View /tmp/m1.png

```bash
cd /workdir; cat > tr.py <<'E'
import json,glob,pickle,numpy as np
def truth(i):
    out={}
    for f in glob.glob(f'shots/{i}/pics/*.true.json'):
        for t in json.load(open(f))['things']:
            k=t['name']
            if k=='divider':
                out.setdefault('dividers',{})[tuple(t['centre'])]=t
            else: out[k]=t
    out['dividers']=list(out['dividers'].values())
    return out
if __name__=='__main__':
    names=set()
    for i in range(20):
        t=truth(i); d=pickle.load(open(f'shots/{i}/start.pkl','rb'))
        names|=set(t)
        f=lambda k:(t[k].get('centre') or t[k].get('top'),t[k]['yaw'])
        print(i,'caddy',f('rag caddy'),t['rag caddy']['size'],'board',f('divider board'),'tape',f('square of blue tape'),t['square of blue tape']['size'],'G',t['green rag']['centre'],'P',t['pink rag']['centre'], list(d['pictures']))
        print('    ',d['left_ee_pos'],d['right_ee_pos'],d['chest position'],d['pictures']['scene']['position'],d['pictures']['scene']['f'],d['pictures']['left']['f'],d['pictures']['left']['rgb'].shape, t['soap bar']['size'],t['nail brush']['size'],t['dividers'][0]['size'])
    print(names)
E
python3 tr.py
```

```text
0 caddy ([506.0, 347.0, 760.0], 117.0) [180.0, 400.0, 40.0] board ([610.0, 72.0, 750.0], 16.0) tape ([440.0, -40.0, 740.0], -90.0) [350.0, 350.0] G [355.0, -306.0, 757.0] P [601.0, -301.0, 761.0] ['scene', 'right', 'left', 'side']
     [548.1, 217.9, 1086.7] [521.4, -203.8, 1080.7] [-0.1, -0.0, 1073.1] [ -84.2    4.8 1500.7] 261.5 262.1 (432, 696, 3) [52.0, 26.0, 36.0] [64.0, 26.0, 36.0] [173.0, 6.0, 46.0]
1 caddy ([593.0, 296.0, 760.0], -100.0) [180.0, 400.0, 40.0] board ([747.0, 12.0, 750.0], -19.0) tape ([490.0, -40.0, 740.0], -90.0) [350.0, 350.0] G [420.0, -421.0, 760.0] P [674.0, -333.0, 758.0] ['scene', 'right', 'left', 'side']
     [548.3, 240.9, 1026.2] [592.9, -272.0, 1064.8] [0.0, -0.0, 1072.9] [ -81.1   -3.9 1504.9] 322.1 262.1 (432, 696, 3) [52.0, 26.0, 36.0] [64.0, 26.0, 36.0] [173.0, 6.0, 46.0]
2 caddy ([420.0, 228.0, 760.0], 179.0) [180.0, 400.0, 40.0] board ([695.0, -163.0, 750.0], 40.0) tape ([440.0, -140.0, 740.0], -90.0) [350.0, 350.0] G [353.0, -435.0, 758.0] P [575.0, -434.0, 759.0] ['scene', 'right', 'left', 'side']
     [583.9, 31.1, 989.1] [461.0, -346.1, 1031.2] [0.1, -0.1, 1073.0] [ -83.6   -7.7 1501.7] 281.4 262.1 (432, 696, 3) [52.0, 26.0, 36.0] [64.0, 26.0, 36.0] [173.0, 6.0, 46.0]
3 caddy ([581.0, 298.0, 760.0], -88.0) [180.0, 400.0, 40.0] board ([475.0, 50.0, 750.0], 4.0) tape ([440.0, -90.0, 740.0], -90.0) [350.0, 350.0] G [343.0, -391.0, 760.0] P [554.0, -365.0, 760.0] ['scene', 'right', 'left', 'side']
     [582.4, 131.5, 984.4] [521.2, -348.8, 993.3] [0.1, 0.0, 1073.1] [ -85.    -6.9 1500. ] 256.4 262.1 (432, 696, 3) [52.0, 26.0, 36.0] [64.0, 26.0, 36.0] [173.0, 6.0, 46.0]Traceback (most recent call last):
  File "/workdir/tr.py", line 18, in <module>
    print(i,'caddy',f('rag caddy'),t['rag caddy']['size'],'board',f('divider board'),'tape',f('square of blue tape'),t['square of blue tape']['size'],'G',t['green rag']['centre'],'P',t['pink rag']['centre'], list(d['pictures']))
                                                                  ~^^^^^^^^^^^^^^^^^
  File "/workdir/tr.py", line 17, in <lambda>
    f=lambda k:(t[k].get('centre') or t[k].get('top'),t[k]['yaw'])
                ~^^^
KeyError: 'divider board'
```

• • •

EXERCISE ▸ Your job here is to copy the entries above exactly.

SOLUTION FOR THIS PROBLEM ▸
View /tmp/m1.png

```bash
cd /workdir; cat > tr.py <<'E'
import json,glob,pickle,numpy as np
def truth(i):
    out={}
    for f in glob.glob(f'shots/{i}/pics/*.true.json'):
        for t in json.load(open(f))['things']:
            k=t['name']
            if k=='divider':
                out.setdefault('dividers',{})[tuple(t['centre'])]=t
            else: out[k]=t
    out['dividers']=list(out['dividers'].values())
    return out
if __name__=='__main__':
    names=set()
    for i in range(20):
        t=truth(i); d=pickle.load(open(f'shots/{i}/start.pkl','rb'))
        names|=set(t)
        f=lambda k:(t[k].get('centre') or t[k].get('top'),t[k]['yaw'])
        print(i,'caddy',f('rag caddy'),t['rag caddy']['size'],'board',f('divider board'),'tape',f('square of blue tape'),t['square of blue tape']['size'],'G',t['green rag']['centre'],'P',t['pink rag']['centre'], list(d['pictures']))
        print('    ',d['left_ee_pos'],d['right_ee_pos'],d['chest position'],d['pictures']['scene']['position'],d['pictures']['scene']['f'],d['pictures']['left']['f'],d['pictures']['left']['rgb'].shape, t['soap bar']['size'],t['nail brush']['size'],t['dividers'][0]['size'])
    print(names)
E
python3 tr.py
```

```text
0 caddy ([506.0, 347.0, 760.0], 117.0) [180.0, 400.0, 40.0] board ([610.0, 72.0, 750.0], 16.0) tape ([440.0, -40.0, 740.0], -90.0) [350.0, 350.0] G [355.0, -306.0, 757.0] P [601.0, -301.0, 761.0] ['scene', 'right', 'left', 'side']
     [548.1, 217.9, 1086.7] [521.4, -203.8, 1080.7] [-0.1, -0.0, 1073.1] [ -84.2    4.8 1500.7] 261.5 262.1 (432, 696, 3) [52.0, 26.0, 36.0] [64.0, 26.0, 36.0] [173.0, 6.0, 46.0]
1 caddy ([593.0, 296.0, 760.0], -100.0) [180.0, 400.0, 40.0] board ([747.0, 12.0, 750.0], -19.0) tape ([490.0, -40.0, 740.0], -90.0) [350.0, 350.0] G [420.0, -421.0, 760.0] P [674.0, -333.0, 758.0] ['scene', 'right', 'left', 'side']
     [548.3, 240.9, 1026.2] [592.9, -272.0, 1064.8] [0.0, -0.0, 1072.9] [ -81.1   -3.9 1504.9] 322.1 262.1 (432, 696, 3) [52.0, 26.0, 36.0] [64.0, 26.0, 36.0] [173.0, 6.0, 46.0]
2 caddy ([420.0, 228.0, 760.0], 179.0) [180.0, 400.0, 40.0] board ([695.0, -163.0, 750.0], 40.0) tape ([440.0, -140.0, 740.0], -90.0) [350.0, 350.0] G [353.0, -435.0, 758.0] P [575.0, -434.0, 759.0] ['scene', 'right', 'left', 'side']
     [583.9, 31.1, 989.1] [461.0, -346.1, 1031.2] [0.1, -0.1, 1073.0] [ -83.6   -7.7 1501.7] 281.4 262.1 (432, 696, 3) [52.0, 26.0, 36.0] [64.0, 26.0, 36.0] [173.0, 6.0, 46.0]
3 caddy ([581.0, 298.0, 760.0], -88.0) [180.0, 400.0, 40.0] board ([475.0, 50.0, 750.0], 4.0) tape ([440.0, -90.0, 740.0], -90.0) [350.0, 350.0] G [343.0, -391.0, 760.0] P [554.0, -365.0, 760.0] ['scene', 'right', 'left', 'side']
     [582.4, 131.5, 984.4] [521.2, -348.8, 993.3] [0.1, 0.0, 1073.1] [ -85.    -6.9 1500. ] 256.4 262.1 (432, 696, 3) [52.0, 26.0, 36.0] [64.0, 26.0, 36.0] [173.0, 6.0, 46.0]Traceback (most recent call last):
  File "/workdir/tr.py", line 18, in <module>
    print(i,'caddy',f('rag caddy'),t['rag caddy']['size'],'board',f('divider board'),'tape',f('square of blue tape'),t['square of blue tape']['size'],'G',t['green rag']['centre'],'P',t['pink rag']['centre'], list(d['pictures']))
                                                                  ~^^^^^^^^^^^^^^^^^
  File "/workdir/tr.py", line 17, in <lambda>
    f=lambda k:(t[k].get('centre') or t[k].get('top'),t[k]['yaw'])
                ~^^^
KeyError: 'divider board'
```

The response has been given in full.